Kamarina, in greco Καμαρίνα, (da alcuni conosciuta anche con la forma italianizzata di Camarina), il cui nome secondo Strabone significa "Abitata dopo molta fatica", fu un'importante colonia di Siracusa, fondata e costruita dai siracusani alla foce del fiume Ippari in Provincia di Ragusa. Di essa oggi non rimangono che rovine e importanti reperti archeologici, principalmente sul colle Cammarana nel territorio del comune di Ragusa.

 

 

 

Marina di Ragusa

per un mare incontaminato ed un'abbronzatura da tropici. A 15 minuti: divertimenti, discoteche e favolosi ristoranti. L'antico nome del paese era Mazzarelli, che deriva dall'arabo Marsa A'Rillah, significante piccolo approdo. Alla fine del XVI secolo accanto al porto vecchio fu costruita la Torre Cabrera a scopi difensivi, e pochi decenni dopo si era già formato un nucleo abitativo; questo però non prosperò e non si ingrandì molto (anche a causa delle vicine paludi alla foce del fiume Irminio prosciugate nell'800) e la sua fortuna giunse solo alla fine del XIX secolo, quando nacque il commercio della pietra pece con gli Inglesi e delle carrubbe. Nel 1928, per volontà del gerarca fascista Filippo Pennavaria, il nome si trasformò nell'attuale Marina di Ragusa.
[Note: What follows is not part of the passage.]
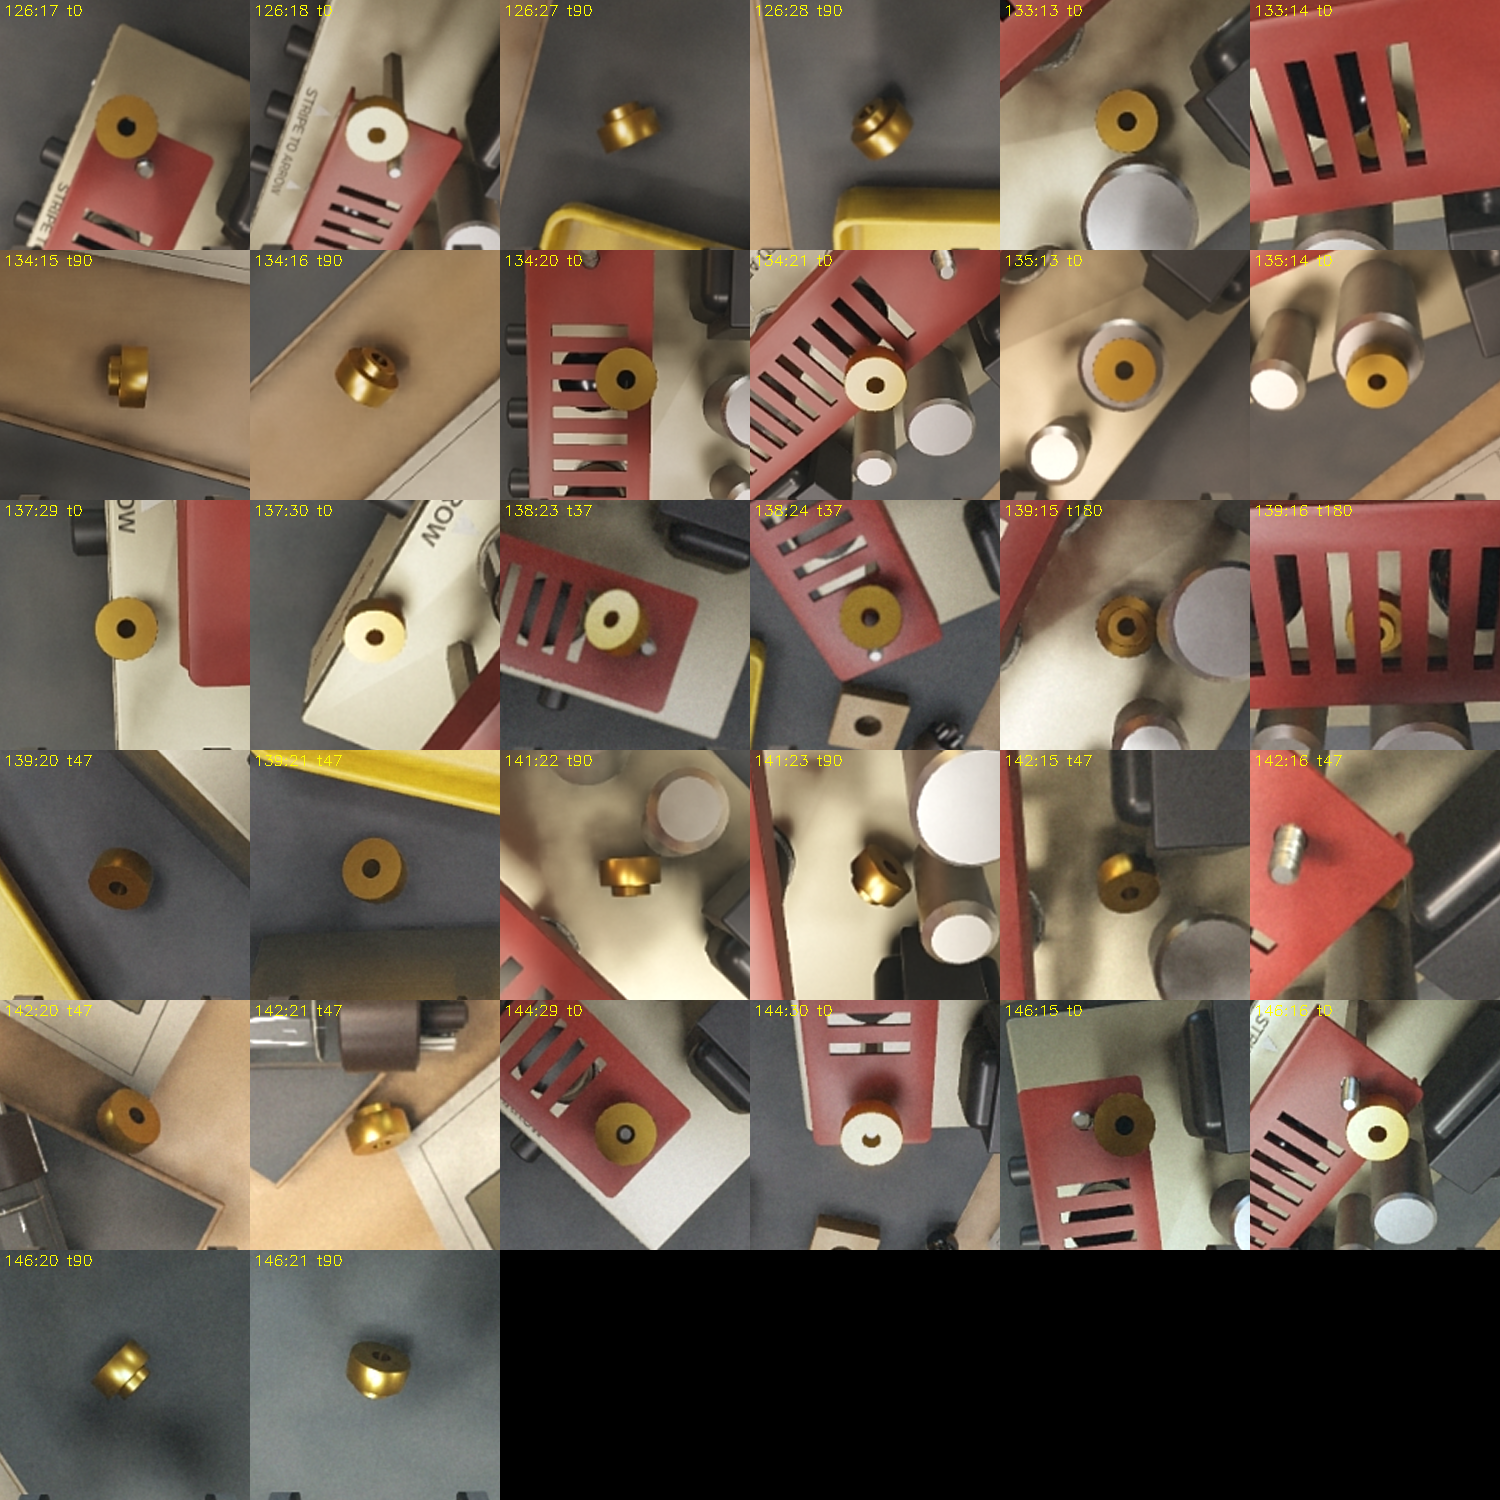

Dopo il periodo bellico Marina di Ragusa conobbe un vero e proprio boom abitativo, a causa dello scatenarsi della moda della "seconda casa a mare" da parte dei ragusani; tale espansione continua ancora oggi e ha portato il borgo a diventare un centro balneare di prim ordine con negozi e locali per tutti.

 

Liberty di Vittoria

A 30 minuti d’auto si possono visitare tutti i centri vicini: Modica, Scicli, Comiso, Chiaramonte, Giarratana e il famoso Liberty di Vittoria. Data la modernità della città, questa non ha molti monumenti artistici di grande valore storico. Si distingue, tuttavia, per la varietà degli stili che caratterizzano alcuni edifici. Infatti Vittoria è ricca di testimonianze dello stile Liberty e Art Decò, introdotto dal grande architetto palermitano Ernesto Basile. I palazzi e le case in stile Liberty qui presentano strutture sobrie ed eleganti con sporgenti balconate, balaustre dalla ricca e raffinata decorazione, portali sormontati da fregi con motivi floreali, impreziositi di particolari plastico-decorativi di raro equilibrio compositivo. Nel cuore del centro storico della città troviamo il castello "Colonna Henriquez", sede, dapprima, della contea di Modica, poi carcere, infine oggi museo civico polivalente. Nei pressi della villa comunale troviamo la "fontana del Garì", realizzata nel 1822, la quale è detta anche "Garibaldi". In piazza Sei Martiri della Libertà troviamo un tempietto di forma circolare detto il "Calvario", costruito nel 1859; esso ospita una cappella adornata da affreschi e costituita da ben otto colonne nella parte superiore, le quali reggono una trabeazione circolare chiusa da una cupoletta. Ogni anno vi si svolge la sacra funzione del Venerdì Santo.

 

Visite ai luoghi di Montalbano

Nonostante i luoghi descritti da Andrea Camilleri nei romanzi del commissario siano la trasposizione di località della provincia di Agrigento (Vigata è Porto Empedocle, il capoluogo Montelusa è Agrigento), gran parte della serie è girata in Provincia di Ragusa; gli esterni di alcuni episodi, come quello de la Mànnara (la Fornace Penna), sono stati girati a Sampieri, il palazzo del commissariato di Vigata è il municipio di Scicli e la stanza del questore Luca Bonetti Alderighi è veramente un ufficio, nello specifico quello del sindaco di Scicli. Altre scene sono state girate nelle piazze di Ragusa Ibla, a Modica, al castello di Donnafugata, al porto di Donnalucata, nelle campagne del ragusano (Chiaramonte Gulfi) e siracusano, a Marina di Ragusa, Comiso, Santa Croce Camerina, Vittoria, Scoglitti, Brucoli, ed in altri siti della Sicilia sud-orientale. Nella serie Marinella corrisponde a Punta Secca, tra Marina di Ragusa e Scoglitti. Il Comune di Santa Croce Camerina, nel cui territorio si trova la frazione Punta Secca, ha rinominato la piazzetta antistante la casa del Commissario, che ora si chiama Piazza Montalbano. In diversi episodi sono state girate delle scene all'interno del carcere che, nella realtà, è la Casa di Reclusione di Noto, ma anche tra le vie e alcuni palazzi della cittadina in provincia di Siracusa.

 

La Villa Romana del Tellaro, con i prestigiosi mosaici del IV sec. a 40 km.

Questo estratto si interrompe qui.